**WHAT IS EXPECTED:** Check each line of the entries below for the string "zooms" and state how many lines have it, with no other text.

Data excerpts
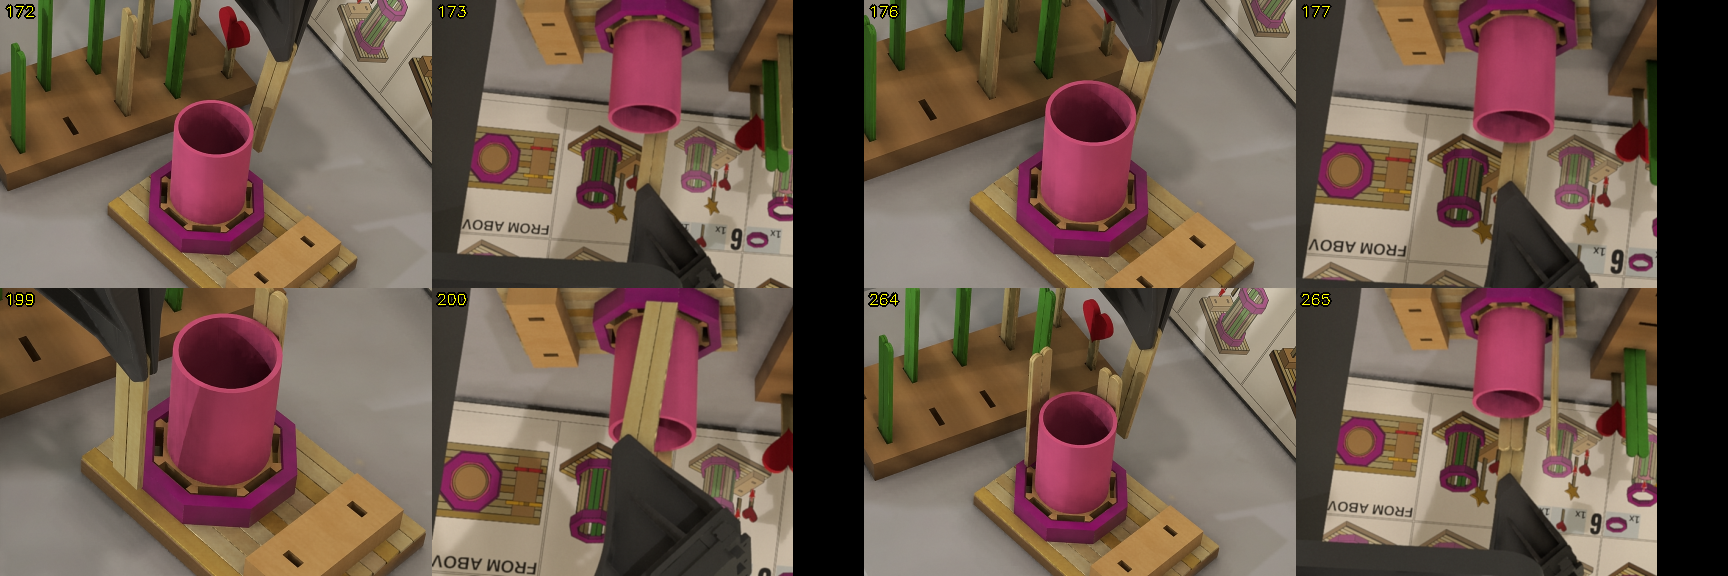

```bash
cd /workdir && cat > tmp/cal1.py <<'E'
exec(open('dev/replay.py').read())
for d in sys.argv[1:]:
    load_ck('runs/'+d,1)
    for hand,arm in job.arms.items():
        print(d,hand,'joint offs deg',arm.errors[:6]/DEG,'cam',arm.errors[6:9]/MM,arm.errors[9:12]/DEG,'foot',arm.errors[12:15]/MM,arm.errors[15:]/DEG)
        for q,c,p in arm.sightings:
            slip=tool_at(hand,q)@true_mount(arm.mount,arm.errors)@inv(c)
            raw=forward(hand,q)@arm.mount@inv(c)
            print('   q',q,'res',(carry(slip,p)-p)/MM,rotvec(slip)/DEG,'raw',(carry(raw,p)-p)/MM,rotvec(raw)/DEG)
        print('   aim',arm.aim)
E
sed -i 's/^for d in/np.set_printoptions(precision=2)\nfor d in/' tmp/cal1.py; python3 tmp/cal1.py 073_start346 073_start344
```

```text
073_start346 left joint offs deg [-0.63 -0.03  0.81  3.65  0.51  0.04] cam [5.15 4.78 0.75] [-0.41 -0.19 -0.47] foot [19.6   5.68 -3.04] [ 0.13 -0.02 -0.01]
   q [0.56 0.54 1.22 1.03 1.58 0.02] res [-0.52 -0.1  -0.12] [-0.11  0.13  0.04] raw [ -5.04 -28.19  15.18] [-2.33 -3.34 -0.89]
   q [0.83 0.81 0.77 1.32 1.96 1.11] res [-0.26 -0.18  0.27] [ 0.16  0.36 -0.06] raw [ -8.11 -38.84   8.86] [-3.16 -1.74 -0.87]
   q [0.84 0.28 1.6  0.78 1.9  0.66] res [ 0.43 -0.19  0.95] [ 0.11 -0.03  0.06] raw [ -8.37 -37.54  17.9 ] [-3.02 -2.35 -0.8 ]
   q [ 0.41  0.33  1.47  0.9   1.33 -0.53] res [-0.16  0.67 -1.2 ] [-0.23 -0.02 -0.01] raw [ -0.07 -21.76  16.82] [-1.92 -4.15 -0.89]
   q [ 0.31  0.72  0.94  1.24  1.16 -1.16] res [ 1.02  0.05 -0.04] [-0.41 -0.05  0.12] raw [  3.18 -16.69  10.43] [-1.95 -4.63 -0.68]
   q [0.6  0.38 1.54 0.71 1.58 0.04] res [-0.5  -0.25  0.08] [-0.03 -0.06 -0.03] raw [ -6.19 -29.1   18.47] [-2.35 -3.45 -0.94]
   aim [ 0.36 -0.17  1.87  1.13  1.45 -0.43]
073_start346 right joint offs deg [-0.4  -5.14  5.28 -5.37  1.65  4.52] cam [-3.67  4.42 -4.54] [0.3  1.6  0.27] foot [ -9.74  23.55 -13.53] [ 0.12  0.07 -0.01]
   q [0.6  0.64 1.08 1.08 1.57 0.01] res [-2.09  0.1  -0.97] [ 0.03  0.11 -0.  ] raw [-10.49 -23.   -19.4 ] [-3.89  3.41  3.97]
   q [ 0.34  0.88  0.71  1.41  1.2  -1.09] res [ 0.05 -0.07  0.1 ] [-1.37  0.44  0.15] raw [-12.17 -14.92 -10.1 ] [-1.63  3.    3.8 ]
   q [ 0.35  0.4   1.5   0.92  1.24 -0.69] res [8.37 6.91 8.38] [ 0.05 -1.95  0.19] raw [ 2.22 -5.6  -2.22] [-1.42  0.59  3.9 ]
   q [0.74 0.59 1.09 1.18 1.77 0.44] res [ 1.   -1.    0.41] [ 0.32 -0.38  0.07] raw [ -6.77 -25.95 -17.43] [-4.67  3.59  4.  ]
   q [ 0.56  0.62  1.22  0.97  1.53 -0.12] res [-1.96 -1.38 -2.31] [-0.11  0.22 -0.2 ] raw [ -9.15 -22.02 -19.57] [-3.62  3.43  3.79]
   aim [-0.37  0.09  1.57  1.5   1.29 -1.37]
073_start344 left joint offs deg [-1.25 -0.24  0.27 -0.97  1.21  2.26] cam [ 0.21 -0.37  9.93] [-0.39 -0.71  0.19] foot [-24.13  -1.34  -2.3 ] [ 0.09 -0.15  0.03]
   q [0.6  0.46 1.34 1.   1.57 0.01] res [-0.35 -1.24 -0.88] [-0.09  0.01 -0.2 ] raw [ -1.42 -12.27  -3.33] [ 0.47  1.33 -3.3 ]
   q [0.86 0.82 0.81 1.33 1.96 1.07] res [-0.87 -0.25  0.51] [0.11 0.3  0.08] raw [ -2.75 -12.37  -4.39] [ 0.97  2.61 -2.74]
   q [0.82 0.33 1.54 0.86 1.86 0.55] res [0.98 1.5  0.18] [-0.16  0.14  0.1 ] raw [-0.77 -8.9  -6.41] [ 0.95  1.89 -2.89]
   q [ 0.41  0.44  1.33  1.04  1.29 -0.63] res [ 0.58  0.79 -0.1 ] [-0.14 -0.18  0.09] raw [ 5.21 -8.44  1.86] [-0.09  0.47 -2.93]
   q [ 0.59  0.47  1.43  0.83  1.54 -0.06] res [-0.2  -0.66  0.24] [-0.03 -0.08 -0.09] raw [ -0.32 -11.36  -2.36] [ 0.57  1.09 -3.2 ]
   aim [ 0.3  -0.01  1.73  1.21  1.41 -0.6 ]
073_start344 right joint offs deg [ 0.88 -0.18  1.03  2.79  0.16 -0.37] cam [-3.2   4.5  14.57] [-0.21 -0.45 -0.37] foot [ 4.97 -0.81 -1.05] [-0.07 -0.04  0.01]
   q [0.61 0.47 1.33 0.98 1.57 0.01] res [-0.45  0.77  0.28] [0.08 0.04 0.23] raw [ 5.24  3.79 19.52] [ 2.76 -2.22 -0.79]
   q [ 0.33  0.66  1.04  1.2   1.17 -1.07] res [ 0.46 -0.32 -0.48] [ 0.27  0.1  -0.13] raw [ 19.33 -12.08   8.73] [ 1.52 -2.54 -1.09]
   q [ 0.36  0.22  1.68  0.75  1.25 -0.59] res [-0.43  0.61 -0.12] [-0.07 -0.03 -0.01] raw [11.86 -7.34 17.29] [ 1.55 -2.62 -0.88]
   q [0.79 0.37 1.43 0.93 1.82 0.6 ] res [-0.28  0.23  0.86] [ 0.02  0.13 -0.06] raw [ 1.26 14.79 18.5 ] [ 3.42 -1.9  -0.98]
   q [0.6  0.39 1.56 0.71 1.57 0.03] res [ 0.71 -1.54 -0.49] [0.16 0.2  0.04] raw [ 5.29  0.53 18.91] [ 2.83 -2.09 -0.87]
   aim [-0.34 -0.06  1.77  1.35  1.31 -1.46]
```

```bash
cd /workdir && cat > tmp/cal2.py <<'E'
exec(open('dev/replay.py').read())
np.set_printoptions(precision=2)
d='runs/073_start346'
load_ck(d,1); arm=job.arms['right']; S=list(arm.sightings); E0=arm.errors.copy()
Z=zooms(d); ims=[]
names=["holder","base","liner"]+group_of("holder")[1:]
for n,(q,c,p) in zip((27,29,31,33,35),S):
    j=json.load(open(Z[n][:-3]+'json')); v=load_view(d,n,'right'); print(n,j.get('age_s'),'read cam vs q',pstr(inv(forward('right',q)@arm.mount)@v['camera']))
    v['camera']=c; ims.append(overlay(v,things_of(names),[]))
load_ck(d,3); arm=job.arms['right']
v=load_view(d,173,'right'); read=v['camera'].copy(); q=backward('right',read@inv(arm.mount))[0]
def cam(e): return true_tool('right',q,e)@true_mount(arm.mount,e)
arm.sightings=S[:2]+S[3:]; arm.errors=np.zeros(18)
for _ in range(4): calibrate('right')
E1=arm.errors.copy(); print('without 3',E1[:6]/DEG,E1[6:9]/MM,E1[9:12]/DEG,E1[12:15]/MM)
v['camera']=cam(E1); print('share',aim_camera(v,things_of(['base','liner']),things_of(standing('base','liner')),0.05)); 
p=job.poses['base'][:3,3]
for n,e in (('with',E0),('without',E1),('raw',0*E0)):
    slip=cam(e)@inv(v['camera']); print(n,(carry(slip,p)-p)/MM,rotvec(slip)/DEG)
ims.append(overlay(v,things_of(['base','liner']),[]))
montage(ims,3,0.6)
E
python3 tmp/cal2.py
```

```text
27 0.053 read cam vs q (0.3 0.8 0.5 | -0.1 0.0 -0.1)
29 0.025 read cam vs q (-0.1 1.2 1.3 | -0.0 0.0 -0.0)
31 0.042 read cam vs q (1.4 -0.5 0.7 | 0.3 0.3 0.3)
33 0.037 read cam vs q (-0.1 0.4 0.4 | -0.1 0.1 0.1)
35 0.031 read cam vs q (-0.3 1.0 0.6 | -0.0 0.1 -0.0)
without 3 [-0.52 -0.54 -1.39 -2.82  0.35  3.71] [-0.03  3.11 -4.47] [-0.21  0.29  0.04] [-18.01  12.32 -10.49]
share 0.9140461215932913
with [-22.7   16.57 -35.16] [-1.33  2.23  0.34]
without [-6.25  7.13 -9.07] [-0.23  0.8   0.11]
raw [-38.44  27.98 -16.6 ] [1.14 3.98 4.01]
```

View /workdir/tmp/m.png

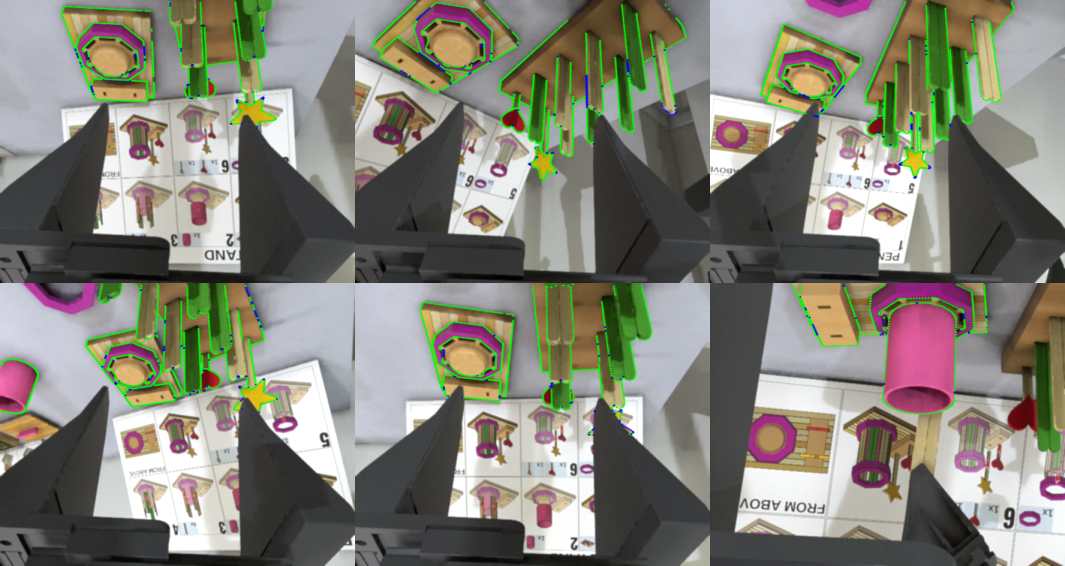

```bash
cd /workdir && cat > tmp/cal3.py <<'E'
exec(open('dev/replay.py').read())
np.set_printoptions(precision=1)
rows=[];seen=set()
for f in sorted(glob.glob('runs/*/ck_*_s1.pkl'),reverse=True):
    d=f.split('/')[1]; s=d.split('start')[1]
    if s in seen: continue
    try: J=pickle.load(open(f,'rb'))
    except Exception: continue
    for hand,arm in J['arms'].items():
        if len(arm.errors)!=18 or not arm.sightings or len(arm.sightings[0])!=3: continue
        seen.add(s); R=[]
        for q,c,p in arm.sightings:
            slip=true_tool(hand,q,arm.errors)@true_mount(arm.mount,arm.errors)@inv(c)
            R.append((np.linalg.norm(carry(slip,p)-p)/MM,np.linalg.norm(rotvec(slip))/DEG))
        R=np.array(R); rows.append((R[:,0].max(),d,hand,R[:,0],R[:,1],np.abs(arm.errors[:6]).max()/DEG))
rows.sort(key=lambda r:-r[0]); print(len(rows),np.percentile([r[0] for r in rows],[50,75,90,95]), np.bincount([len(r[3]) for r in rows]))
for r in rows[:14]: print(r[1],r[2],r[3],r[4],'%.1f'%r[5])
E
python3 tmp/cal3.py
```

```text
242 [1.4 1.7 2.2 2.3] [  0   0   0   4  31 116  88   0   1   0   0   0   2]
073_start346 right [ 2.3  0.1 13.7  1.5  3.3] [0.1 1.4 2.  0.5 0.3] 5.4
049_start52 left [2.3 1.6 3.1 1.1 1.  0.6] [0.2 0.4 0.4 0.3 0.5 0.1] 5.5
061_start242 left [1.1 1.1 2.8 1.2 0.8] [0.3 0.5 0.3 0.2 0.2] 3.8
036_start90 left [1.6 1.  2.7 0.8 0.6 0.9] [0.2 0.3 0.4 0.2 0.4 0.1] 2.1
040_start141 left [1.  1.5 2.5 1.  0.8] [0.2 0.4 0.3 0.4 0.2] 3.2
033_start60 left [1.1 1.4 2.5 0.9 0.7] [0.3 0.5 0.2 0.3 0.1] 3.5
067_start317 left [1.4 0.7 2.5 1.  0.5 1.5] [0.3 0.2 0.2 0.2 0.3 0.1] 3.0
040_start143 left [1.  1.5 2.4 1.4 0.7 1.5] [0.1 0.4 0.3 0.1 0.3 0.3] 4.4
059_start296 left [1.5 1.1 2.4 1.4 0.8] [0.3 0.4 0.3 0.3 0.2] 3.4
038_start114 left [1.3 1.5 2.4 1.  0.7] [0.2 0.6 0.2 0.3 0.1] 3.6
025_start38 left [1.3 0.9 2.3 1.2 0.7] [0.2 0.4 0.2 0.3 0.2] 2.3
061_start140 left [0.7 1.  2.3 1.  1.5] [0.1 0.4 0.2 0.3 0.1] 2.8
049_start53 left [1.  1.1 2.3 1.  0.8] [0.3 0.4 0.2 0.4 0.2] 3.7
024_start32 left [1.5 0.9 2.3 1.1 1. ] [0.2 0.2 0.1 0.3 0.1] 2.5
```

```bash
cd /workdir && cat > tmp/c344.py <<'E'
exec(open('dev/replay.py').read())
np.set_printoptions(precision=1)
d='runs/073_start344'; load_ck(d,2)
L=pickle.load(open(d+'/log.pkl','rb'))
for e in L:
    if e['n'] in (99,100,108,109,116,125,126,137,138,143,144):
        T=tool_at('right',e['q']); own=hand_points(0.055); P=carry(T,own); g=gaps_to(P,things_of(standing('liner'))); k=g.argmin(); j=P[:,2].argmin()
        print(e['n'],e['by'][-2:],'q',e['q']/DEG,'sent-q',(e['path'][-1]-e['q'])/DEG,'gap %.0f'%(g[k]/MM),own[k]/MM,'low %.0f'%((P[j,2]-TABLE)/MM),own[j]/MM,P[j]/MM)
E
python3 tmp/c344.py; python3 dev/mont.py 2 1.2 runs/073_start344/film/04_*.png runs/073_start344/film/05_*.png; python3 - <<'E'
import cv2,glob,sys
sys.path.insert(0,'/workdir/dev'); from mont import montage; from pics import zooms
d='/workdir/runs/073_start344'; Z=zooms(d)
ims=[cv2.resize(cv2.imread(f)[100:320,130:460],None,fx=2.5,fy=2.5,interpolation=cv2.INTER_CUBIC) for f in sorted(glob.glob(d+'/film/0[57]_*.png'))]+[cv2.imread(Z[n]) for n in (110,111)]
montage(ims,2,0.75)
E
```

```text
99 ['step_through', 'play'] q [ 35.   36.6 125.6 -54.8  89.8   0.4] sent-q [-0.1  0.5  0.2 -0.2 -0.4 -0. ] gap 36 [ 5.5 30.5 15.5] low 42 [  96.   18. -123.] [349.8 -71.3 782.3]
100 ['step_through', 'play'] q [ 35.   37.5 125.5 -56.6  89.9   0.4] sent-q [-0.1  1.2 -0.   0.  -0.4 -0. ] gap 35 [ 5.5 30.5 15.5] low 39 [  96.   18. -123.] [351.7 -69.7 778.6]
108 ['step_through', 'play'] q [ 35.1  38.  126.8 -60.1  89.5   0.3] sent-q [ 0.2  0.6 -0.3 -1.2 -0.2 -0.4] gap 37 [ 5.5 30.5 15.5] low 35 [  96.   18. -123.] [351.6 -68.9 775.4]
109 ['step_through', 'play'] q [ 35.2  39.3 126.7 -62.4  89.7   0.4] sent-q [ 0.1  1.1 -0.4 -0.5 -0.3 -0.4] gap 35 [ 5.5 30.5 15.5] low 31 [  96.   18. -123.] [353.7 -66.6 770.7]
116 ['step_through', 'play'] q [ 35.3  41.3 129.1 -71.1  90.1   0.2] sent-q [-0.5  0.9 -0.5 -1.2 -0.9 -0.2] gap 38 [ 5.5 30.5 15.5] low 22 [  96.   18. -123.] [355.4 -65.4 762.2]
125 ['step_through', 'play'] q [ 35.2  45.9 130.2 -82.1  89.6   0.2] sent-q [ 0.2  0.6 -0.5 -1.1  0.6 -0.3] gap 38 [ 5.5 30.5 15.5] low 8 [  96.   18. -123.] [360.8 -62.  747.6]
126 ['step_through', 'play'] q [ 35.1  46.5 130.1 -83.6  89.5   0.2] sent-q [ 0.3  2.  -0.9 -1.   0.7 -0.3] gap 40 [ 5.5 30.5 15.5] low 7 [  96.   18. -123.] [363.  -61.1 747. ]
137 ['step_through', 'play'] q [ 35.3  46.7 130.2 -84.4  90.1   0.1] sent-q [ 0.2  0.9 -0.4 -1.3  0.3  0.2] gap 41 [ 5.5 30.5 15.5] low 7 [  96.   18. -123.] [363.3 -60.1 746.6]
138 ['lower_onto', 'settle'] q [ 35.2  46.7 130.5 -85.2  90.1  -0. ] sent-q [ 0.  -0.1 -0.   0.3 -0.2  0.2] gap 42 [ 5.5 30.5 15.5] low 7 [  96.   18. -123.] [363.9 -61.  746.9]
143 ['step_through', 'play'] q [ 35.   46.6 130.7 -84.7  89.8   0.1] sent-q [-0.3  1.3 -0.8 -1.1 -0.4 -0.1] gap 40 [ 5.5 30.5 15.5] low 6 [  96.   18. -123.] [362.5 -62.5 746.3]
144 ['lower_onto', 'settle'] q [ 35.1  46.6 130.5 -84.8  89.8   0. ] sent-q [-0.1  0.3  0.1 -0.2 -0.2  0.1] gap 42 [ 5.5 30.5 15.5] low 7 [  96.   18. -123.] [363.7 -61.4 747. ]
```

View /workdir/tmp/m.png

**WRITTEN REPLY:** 3